Abstract It is found that tensile flow curves of samples of annealed ultrafine-grained aluminum AA1090 show the development of a yield point and a significant mechanical anisotropy. To rationalize the anisotropic tensile behavior, the orientation data of the annealed material were measured using electron backscatter microscopy. It is found that the inferior mechanical properties of samples tested at 45° to the rolling direction may be attributed to a strong rolling texture effect and that the anisotropic magnitude of the yield drop may be related to the proportion of grains with soft orientations (defined as those with Schmid factor greater than 0.45) in the sample. Additionally, it is found that the anisotropy in tensile ductility is in general agreement with a Considere criterion analysis and that the mechanical anisotropy in the samples is only partly explained by the crystallographic texture, where microstructural anisotropy may also play a role.

Anisotropic tensile behavior of in situ precipitation strengthened Inconel 718 fabricated by additive manufacturing

This study investigated the microstructure and anisotropic mechanical properties of selective laser melting (SLM) processed Inconel 718 (IN718) component. In as-fabricated alloys, ultrafine columnar grained microstructure with highly dispersed precipitates γ" phases at grains boundary and even-distributed γ' phases inside the grains were observed. It was demonstrated that the as-fabricated longitudinal samples showed lower ultimate tensile strength (UTS) of 1101MPa but higher elongation of 24.5% compared to the transverse samples which showed UTS of 1167MPa and elongation of 21.5%. The excellent mechanical properties of both the longitudinal and transverse samples can be ascribed to the refined microstructure of the SLM material resulting from the high cooling rate imposed by laser processing. The anisotropy in strength and ductility was attributed to the {100} fiber texture and columnar grain morphology. The {100} fiber texture of columnar grains leads to high strength in transverse direction, while the columnar grain boundaries also served as a path along which damage can preferentially accumulate, leading to fracture.

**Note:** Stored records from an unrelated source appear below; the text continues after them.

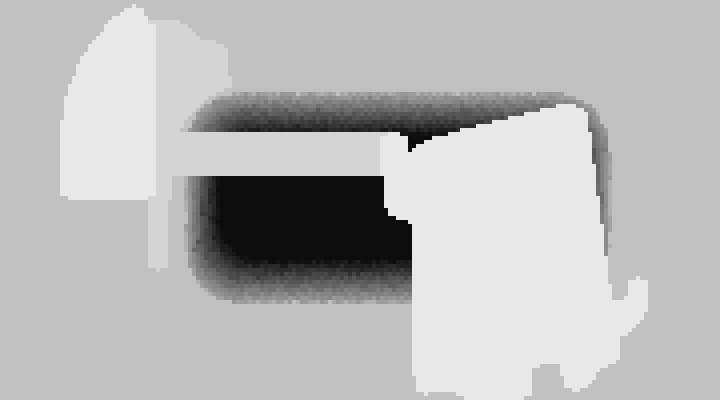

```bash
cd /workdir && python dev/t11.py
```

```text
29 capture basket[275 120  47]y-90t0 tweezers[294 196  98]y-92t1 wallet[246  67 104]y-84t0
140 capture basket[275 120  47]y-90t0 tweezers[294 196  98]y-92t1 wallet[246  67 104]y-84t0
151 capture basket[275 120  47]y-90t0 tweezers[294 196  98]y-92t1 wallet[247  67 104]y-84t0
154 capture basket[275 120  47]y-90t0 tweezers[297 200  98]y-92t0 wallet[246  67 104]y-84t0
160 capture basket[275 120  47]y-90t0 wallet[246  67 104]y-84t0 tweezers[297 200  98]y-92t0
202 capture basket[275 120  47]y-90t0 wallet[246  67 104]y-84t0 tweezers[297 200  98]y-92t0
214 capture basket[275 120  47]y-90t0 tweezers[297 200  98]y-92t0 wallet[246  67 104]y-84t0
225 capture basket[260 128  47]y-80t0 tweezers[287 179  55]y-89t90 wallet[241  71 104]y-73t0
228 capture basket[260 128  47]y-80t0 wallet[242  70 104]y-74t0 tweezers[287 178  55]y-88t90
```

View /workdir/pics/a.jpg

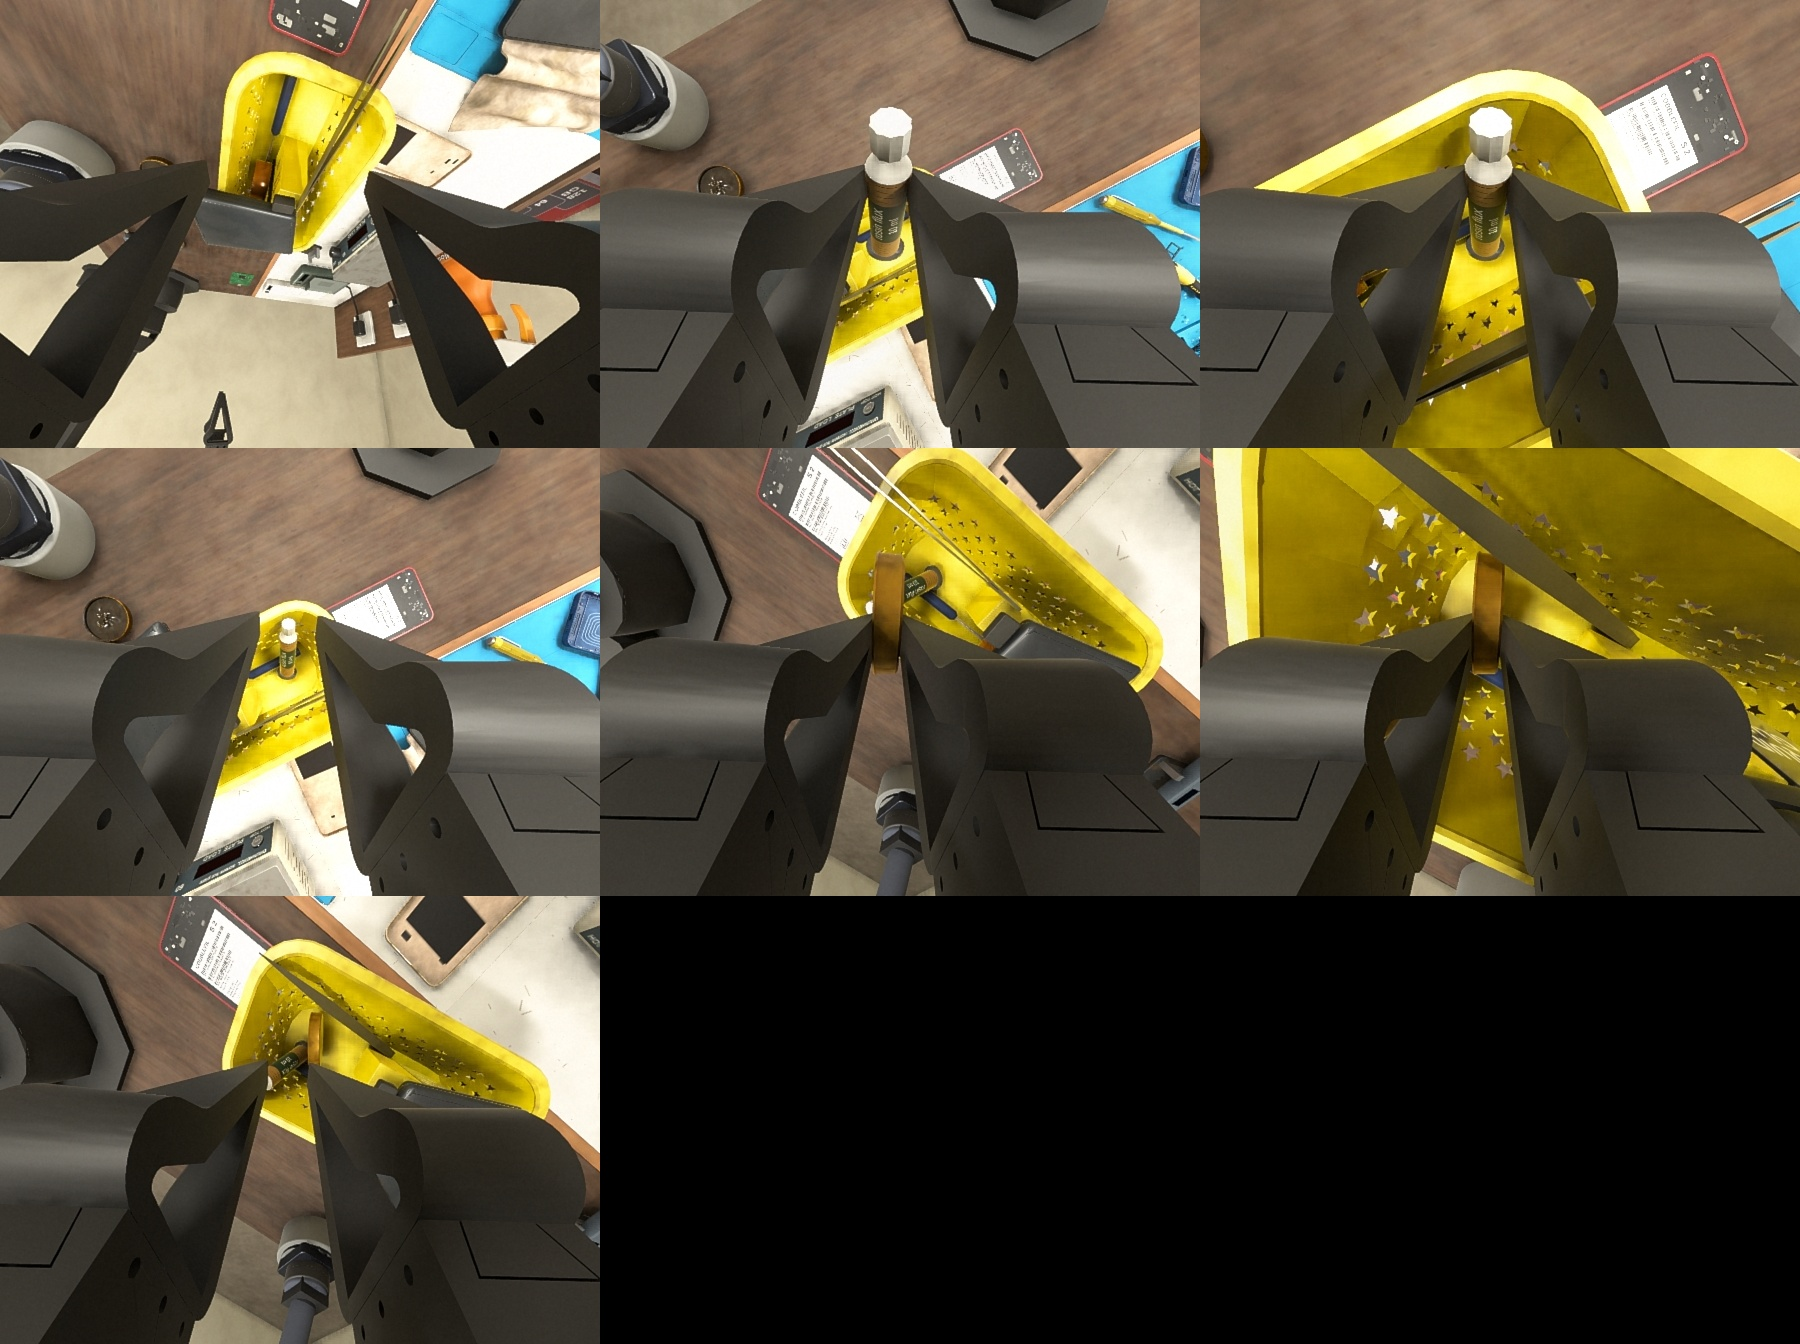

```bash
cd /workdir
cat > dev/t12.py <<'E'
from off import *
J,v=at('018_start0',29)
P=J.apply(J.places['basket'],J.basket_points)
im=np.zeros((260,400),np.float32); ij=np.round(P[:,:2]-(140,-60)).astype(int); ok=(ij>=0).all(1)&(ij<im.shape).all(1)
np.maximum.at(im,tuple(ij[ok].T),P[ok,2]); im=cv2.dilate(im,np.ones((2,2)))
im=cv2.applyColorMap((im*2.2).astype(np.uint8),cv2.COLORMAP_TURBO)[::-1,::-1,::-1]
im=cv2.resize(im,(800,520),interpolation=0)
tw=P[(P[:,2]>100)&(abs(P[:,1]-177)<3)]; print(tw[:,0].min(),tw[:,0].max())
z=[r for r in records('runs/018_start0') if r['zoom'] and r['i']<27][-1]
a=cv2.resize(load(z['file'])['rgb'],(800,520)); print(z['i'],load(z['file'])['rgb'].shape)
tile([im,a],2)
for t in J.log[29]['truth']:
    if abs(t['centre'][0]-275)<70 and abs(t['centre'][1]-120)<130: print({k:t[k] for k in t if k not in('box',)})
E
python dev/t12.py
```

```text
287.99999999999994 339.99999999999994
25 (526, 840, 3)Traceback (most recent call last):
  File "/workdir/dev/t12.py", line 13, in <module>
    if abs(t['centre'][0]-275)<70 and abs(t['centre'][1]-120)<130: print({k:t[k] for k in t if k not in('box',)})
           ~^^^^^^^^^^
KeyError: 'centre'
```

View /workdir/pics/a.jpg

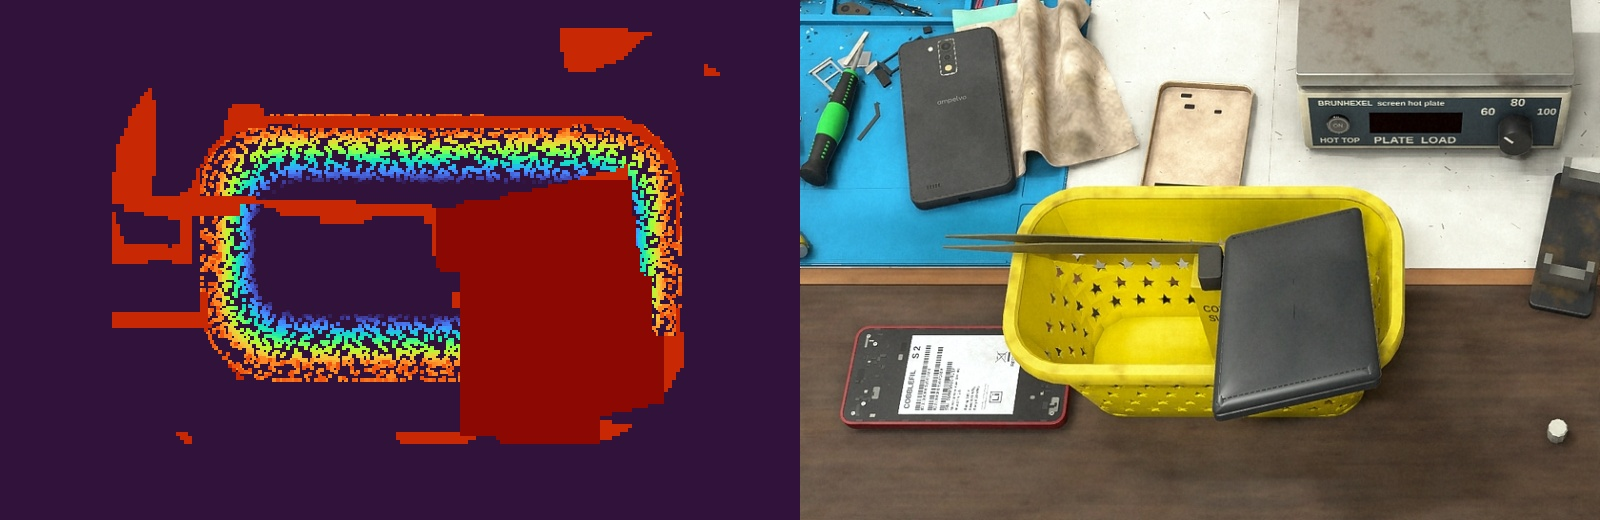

Process-Structure-Property Relationships for 316L Stainless Steel Fabricated by Additive Manufacturing and Its Implication for Component Engineering

We investigate the process-structure-property relationships for 316L stainless steel prototyping utilizing 3-D laser engineered net shaping (LENS), a commercial direct energy deposition additive manufacturing process. The study concluded that the resultant physical metallurgy of 3-D LENS 316L prototypes is dictated by the interactive metallurgical reactions, during instantaneous powder feeding/melting, molten metal flow and liquid metal solidification. The study also showed 3-D LENS manufacturing is capable of building high strength and ductile 316L prototypes due to its fine cellular spacing from fast solidification cooling, and the well-fused epitaxial interfaces at metal flow trails and interpass boundaries. However, without further LENS process control and optimization, the deposits are vulnerable to localized hardness variation attributed to heterogeneous microstructure, i.e., the interpass heat-affected zone (HAZ) from repetitive thermal heating during successive layer depositions. Most significantly, the current deposits exhibit anisotropic tensile behavior, i.e., lower strain and/or premature interpass delamination parallel to build direction (axial). This anisotropic behavior is attributed to the presence of interpass HAZ, which coexists with flying feedstock inclusions and porosity from incomplete molten metal fusion. The current observations and findings contribute to the scientific basis for future process control and optimization necessary for material property control and defect mitigation.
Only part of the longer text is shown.